Lastly, these areas are often quite remote and inaccessible. Today, although many of the roads have been repaired, it is still difficult to reach certain communities. This increases the isolation of people with injuries and the difficulty of providing care.
Deployment of post-emergency activities
Working with partners to cover a wide area
HI is working in three provinces (Al-Haouz, Chichaoua and Taroudant) and is currently collaborating with two Moroccan partners: the national community-based rehabilitation (CBR) network and an association called Migrations et Développement. The CBR network is made up of Moroccan rehabilitation professionals who work with HI as volunteers. Migrations et Développement employs humanitarian workers specialized in the community approach. They are well-established in the country and have sound knowledge of their ecosystem. In both cases, the teams work directly with the population. HI has taken charge of training their community workers and relays to enable them to adapt their interventions to the specific characteristics of caring for people with earthquake-related injuries and in a post-emergency context. This training is adapted to the profiles of the staff concerned.
Complex organization requiring considerable flexibility
Coordinating a "caravan" service presents a number of challenges. It always requires a significant amount of preparation and scoping to adapt it to the geographical area concerned and to its population. Because this type of mobile intervention is new, practices are constantly being improved to ensure that patients receive high-quality care. The teams have put a comprehensive care pathway in place with patient referral through to physical therapy sessions and more comprehensive mental health support. Detailed logistical preparation for a “caravan” is also crucial: confirming that the volunteers will be available, identifying the precise site where the caravan will stop to provide treatment, identifying the route and determining the state of the roads, ensuring that the local communities have been informed, making a checklist of all the equipment needed, ensuring that the team's accommodation and meals have been arranged, and so on.
"The organization is quite intense for our teams; we work during the week and also on weekends to meet everyone's requirements and guarantee quality care for our patients. We quickly lose track of time," says Hicham Habibou, Project Manager at HI.
Six members of HI are involved in this project. They work alongside our partners' teams of around 25 people.
Encouraging results for the first “caravans”
After a period of training for the partners during the week of December 23, 2023, the first caravan was deployed from December 29 to 31, 2023 in the communities of Sidi Bedhaj and Amizmiz, in Al-Haouz province.
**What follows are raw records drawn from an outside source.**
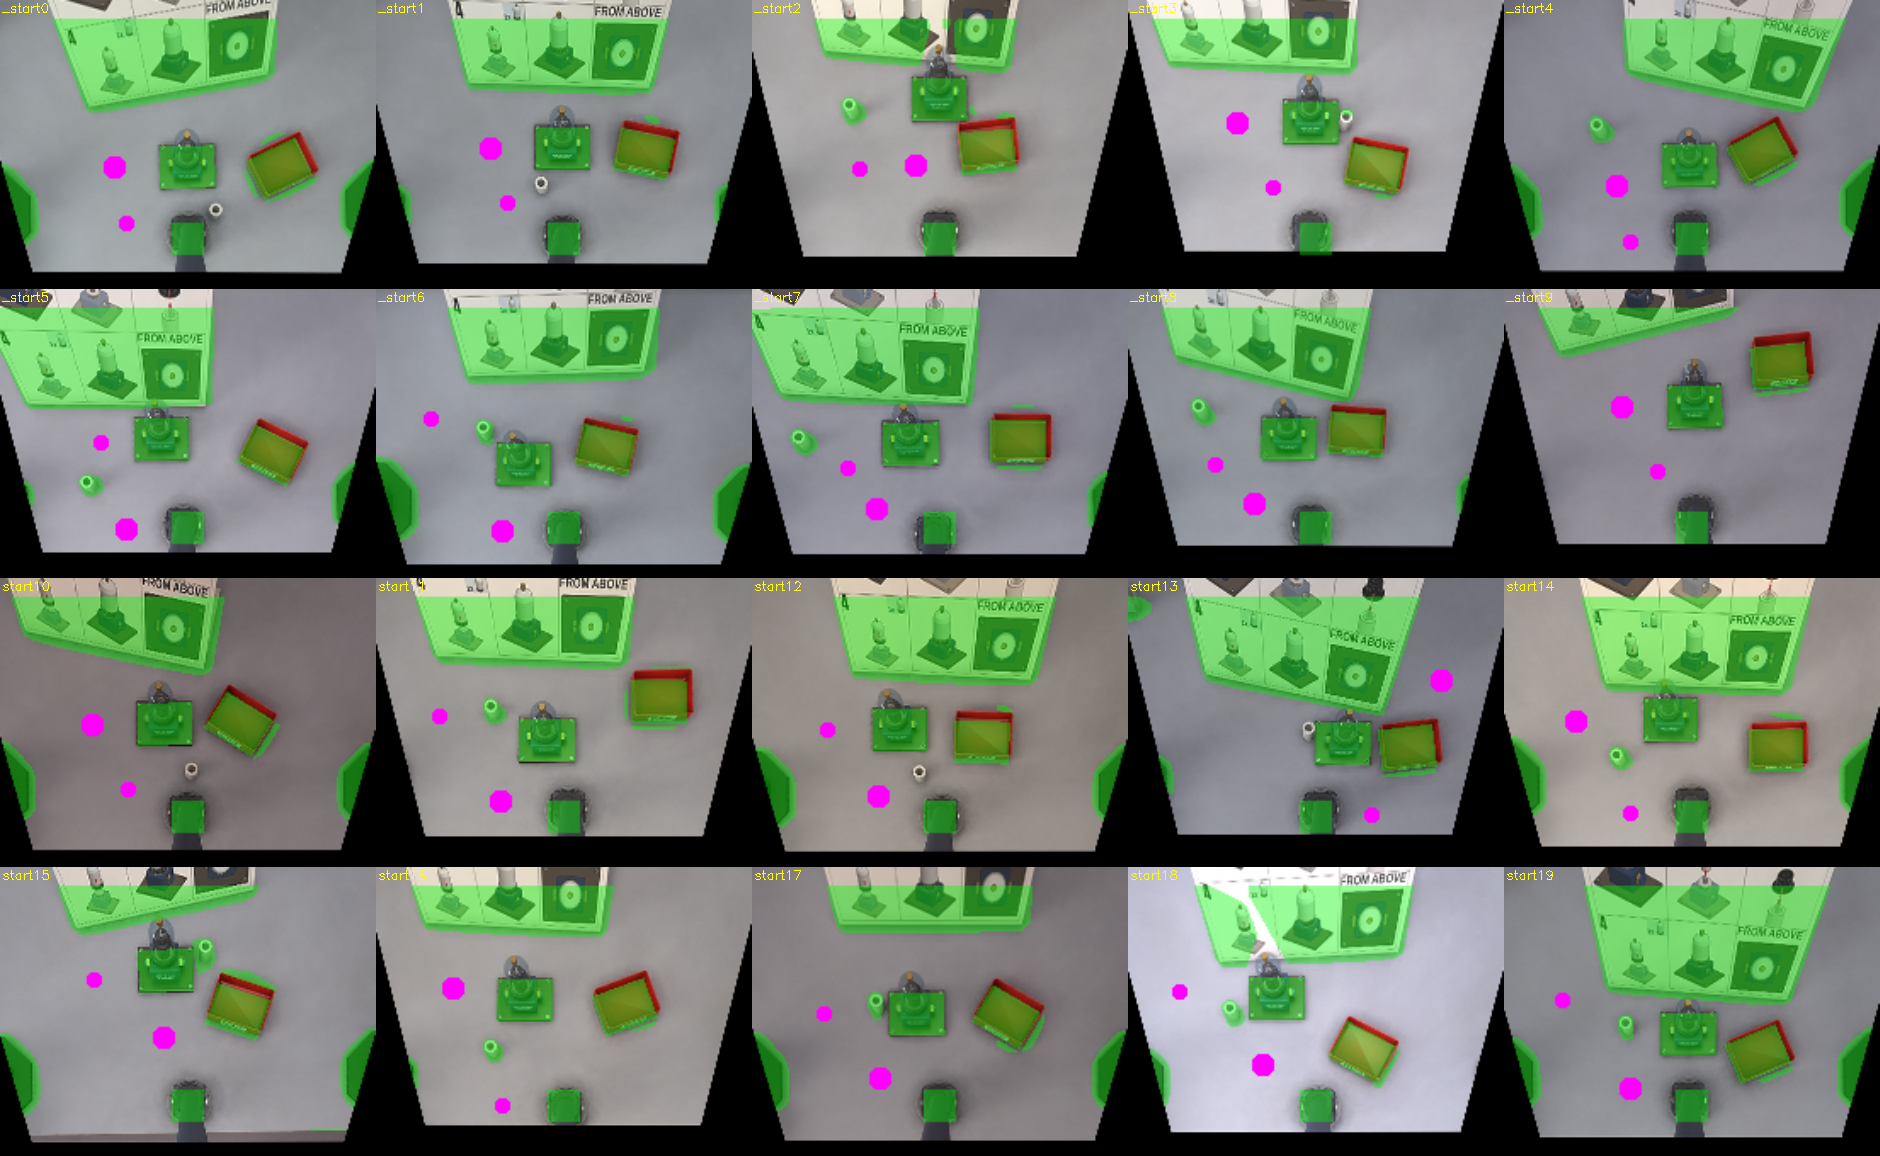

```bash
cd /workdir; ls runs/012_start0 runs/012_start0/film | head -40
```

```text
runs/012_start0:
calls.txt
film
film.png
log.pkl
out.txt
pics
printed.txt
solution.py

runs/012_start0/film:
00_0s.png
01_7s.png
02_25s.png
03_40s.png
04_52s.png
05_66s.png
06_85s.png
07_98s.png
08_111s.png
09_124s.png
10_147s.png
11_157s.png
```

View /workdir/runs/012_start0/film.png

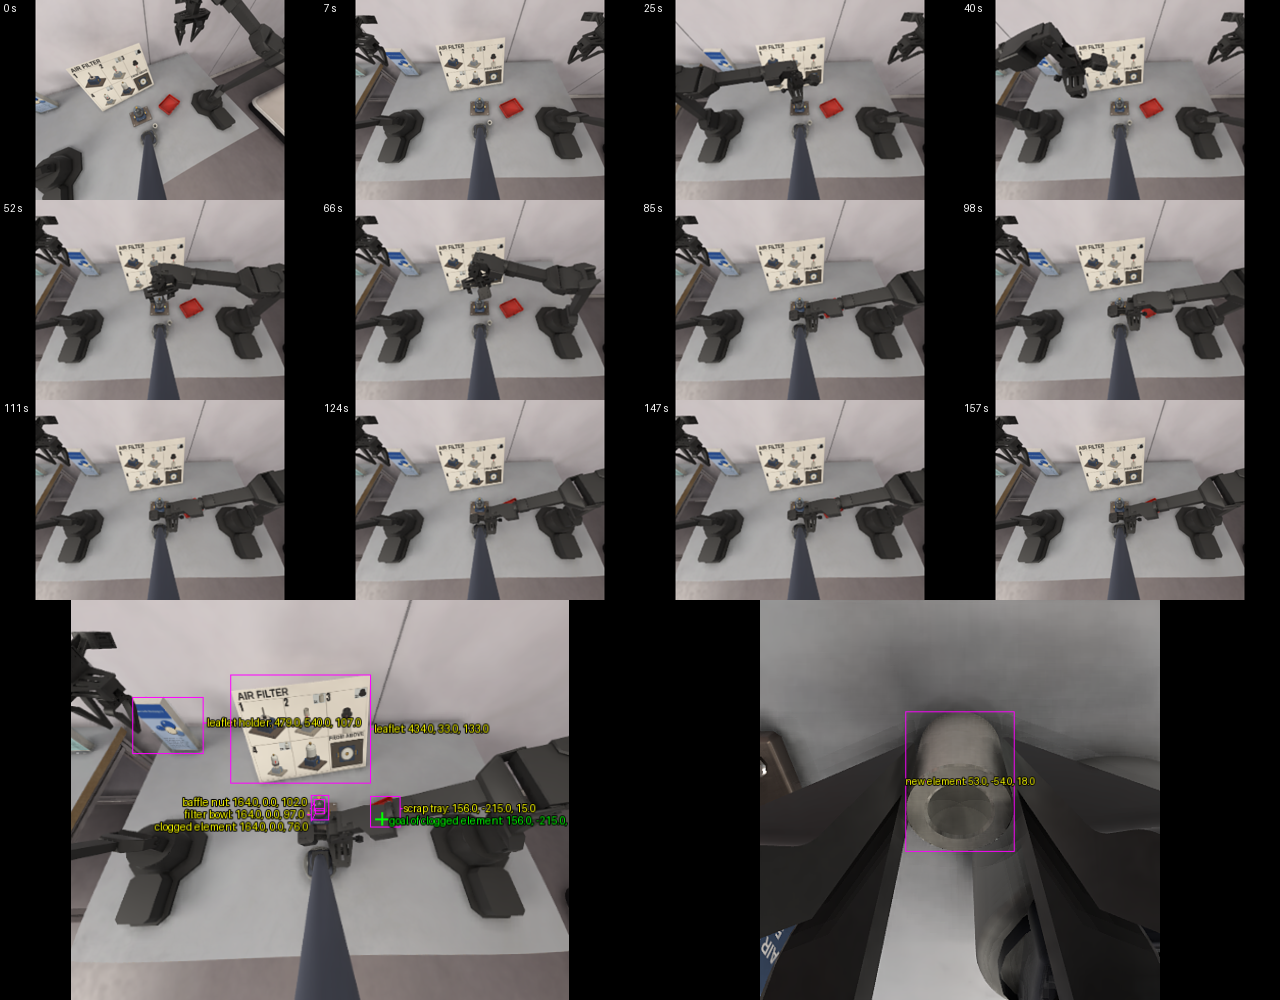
Ideally, the teams are made up of two physical therapists, two psychologists and three CBR agents and see 20 people a day to meet quality standards. After this first “caravan”, six more were organized, reaching more than 210 people.
"Today, after three caravans (9 days in the field) I think we’ve established a good working dynamic. The interventions are going well, and we've found our rhythm with all the partners and the patients. The results so far are positive and we'll be building on them over the coming months," concludes Hicham Habibou.